Desde então, o surto localizado transformou-se em epidemia e, em três meses, alcançou o assustador status de pandemia. No dia 11 de março de 2020, a Organização Mundial de Saúde declarou oficialmente o denominado COVID-19 (SARS- CoV-2) como sendo de transmissão global e comunitária, num rastro já não mais possível de detectar – e de conter.
Num mundo tão conectado e globalizado, não demorou muito para a pandemia tocar solos Latino Americanos, tendo sido o primeiro caso oficialmente notificado nas Américas dia 21 de janeiro de 2020 nos Estados Unidos, 4 dias depois no Canadá e, na América Latina propriamente dita, no dia 26 de fevereiro, no Brasil, no auge do carnaval, justamente num dos períodos com mais aglomeração do ano, o que é um cenário bastante relevante, haja vista tratar-se de um vírus de alta transmissibilidade pelo contato com mucosas, gotículas e, como alguns estudos sugerem, pelo ar estático (aerossóis).
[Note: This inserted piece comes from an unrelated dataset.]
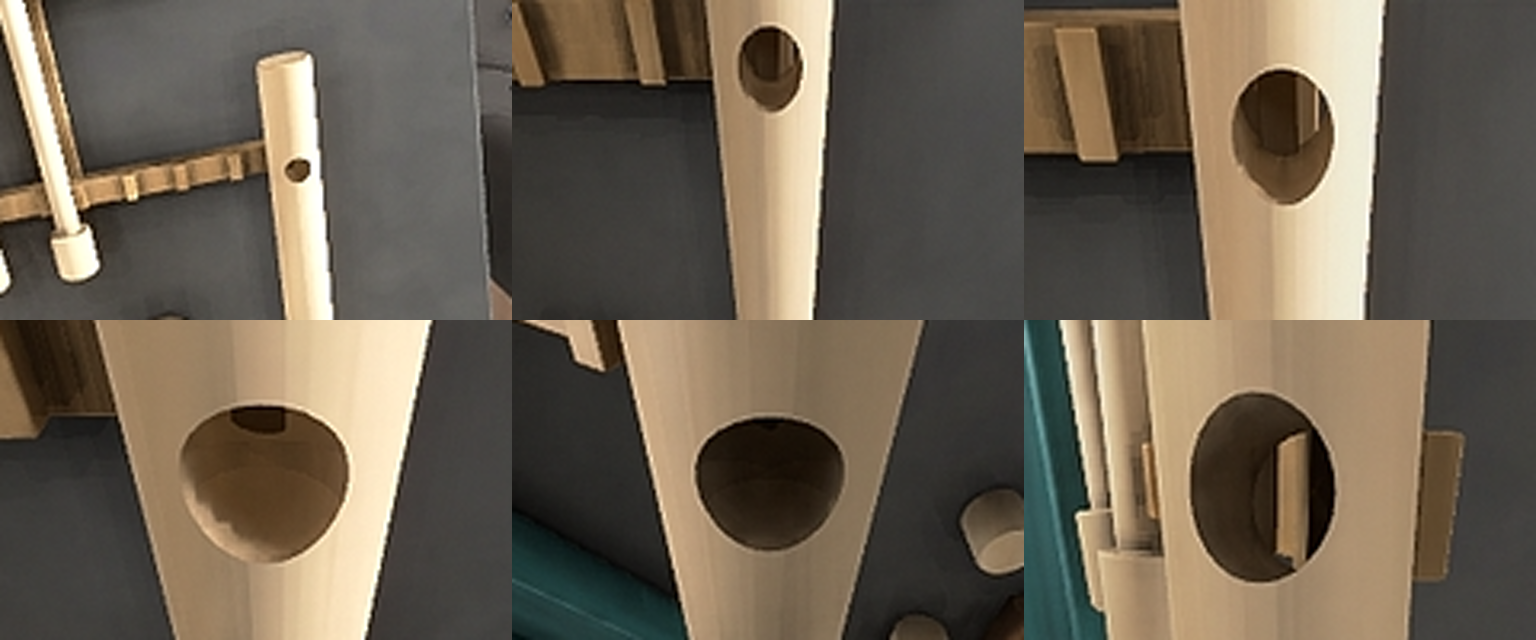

A partir daí, considerando a problemática pelas quais outros países já estavam passando em face da pandemia desenfreada e do colapso nos sistemas de saúde do mundo todo, inclusive de países detentores de sistemas de saúde melhores que os da América Latina, como França, Itália e Espanha, deu-se início a uma corrida contra o tempo, no sentido de, na falta de uma vacina a curto prazo ou de um tratamento eficaz de cura, diminuir a curva de contaminação, achando o pico e poupando o abarrotamento dos (poucos) leitos de UTI, para o que necessitariam.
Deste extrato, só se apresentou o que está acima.